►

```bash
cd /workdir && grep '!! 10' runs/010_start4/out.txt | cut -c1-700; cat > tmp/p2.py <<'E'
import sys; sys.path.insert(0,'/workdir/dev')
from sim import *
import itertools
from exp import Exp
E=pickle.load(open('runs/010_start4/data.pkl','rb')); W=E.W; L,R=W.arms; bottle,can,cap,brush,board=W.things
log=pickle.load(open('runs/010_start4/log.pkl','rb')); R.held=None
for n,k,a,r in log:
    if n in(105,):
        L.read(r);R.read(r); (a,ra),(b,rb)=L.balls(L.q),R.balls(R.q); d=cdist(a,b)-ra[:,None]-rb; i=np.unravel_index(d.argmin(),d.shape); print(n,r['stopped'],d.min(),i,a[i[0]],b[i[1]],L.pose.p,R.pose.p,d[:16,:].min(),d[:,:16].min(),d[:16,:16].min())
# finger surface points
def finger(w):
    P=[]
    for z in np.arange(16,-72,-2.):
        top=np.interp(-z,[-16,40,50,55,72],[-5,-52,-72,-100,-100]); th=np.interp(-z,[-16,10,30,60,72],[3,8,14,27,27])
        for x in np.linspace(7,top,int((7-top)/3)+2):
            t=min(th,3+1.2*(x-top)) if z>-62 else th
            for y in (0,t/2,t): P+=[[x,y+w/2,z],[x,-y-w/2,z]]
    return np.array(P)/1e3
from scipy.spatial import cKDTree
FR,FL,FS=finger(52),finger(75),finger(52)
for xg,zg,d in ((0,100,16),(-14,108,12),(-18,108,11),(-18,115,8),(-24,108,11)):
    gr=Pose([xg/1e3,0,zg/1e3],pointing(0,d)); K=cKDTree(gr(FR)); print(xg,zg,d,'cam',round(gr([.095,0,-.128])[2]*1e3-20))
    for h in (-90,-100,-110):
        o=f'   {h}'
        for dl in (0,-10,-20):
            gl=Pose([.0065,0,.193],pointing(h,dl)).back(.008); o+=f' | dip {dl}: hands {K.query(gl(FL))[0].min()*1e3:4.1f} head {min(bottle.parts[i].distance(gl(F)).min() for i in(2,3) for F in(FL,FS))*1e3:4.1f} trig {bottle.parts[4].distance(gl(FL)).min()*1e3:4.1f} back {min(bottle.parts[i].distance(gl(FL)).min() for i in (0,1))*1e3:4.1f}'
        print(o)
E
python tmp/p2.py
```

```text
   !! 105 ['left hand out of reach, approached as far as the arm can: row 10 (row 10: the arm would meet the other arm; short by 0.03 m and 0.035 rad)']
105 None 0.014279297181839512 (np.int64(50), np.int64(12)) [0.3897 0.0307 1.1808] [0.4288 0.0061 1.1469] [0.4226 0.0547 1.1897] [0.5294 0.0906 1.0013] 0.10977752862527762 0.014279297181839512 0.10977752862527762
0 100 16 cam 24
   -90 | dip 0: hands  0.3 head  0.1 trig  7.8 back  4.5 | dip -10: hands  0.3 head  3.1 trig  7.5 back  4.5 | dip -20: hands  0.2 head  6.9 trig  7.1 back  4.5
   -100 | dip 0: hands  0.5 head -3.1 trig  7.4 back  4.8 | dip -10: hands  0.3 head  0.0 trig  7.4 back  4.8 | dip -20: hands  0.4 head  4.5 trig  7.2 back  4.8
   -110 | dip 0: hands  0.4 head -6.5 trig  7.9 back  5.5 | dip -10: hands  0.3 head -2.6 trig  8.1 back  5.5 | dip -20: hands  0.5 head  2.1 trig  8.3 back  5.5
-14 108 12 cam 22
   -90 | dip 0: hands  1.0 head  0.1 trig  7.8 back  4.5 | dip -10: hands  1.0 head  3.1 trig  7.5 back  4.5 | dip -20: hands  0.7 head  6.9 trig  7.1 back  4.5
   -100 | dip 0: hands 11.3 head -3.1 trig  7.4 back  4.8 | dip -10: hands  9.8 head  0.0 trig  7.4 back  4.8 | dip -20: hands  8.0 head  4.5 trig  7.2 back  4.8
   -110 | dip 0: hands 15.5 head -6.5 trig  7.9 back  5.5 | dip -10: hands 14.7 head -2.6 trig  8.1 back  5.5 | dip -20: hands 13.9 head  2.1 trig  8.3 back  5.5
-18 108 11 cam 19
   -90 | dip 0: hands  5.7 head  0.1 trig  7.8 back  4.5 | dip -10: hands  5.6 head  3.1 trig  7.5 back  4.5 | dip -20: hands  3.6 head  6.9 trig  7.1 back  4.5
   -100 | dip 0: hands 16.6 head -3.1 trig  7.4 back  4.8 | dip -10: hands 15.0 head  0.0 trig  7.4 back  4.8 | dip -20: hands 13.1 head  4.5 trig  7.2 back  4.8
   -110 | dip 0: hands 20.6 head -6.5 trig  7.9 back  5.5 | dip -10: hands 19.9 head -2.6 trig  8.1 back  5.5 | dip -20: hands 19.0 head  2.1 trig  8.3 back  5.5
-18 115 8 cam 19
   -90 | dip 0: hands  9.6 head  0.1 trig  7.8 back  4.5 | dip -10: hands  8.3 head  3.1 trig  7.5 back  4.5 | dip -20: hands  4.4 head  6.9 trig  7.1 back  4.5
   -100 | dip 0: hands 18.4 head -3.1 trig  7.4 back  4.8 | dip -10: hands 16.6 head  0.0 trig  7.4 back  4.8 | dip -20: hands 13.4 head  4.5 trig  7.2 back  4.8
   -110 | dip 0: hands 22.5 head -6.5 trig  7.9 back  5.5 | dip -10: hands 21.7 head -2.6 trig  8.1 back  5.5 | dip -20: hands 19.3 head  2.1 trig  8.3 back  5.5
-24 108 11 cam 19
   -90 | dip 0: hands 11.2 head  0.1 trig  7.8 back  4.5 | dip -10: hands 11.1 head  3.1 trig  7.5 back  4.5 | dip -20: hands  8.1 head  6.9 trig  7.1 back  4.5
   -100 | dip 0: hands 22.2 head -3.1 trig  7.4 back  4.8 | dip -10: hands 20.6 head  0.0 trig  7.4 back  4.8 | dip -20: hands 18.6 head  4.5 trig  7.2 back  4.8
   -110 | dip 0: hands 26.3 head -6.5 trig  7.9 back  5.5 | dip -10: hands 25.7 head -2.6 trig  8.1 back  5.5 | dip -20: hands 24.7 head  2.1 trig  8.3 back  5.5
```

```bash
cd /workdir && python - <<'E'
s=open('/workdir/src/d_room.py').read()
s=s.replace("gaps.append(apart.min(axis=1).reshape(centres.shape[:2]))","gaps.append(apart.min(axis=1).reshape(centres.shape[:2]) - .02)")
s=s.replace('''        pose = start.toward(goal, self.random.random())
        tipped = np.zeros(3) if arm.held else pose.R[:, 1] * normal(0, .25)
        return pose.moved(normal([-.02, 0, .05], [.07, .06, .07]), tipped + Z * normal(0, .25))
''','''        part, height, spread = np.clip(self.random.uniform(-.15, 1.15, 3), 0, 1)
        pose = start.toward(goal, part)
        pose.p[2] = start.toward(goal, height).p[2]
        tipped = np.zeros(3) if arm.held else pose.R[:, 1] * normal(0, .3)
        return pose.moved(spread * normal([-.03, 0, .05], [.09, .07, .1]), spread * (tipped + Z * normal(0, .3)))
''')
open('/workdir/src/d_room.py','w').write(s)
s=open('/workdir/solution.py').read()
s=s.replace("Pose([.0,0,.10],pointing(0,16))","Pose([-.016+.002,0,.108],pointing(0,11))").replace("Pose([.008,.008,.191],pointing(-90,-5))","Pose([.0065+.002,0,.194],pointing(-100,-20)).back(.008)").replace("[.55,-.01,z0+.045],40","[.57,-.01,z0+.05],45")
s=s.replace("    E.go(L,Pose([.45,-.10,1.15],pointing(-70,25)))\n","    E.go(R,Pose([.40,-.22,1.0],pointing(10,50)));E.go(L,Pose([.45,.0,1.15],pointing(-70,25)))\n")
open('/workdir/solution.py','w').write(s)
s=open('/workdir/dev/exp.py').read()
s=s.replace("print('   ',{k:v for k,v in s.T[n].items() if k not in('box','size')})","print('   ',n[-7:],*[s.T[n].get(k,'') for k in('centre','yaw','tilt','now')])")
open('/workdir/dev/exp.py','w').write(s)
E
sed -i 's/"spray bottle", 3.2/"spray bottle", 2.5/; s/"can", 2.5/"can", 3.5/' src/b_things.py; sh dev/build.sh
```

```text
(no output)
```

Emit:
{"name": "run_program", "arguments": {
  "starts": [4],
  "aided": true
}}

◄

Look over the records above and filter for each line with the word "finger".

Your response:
# finger surface points
def finger(w):
FR,FL,FS=finger(52),finger(75),finger(52)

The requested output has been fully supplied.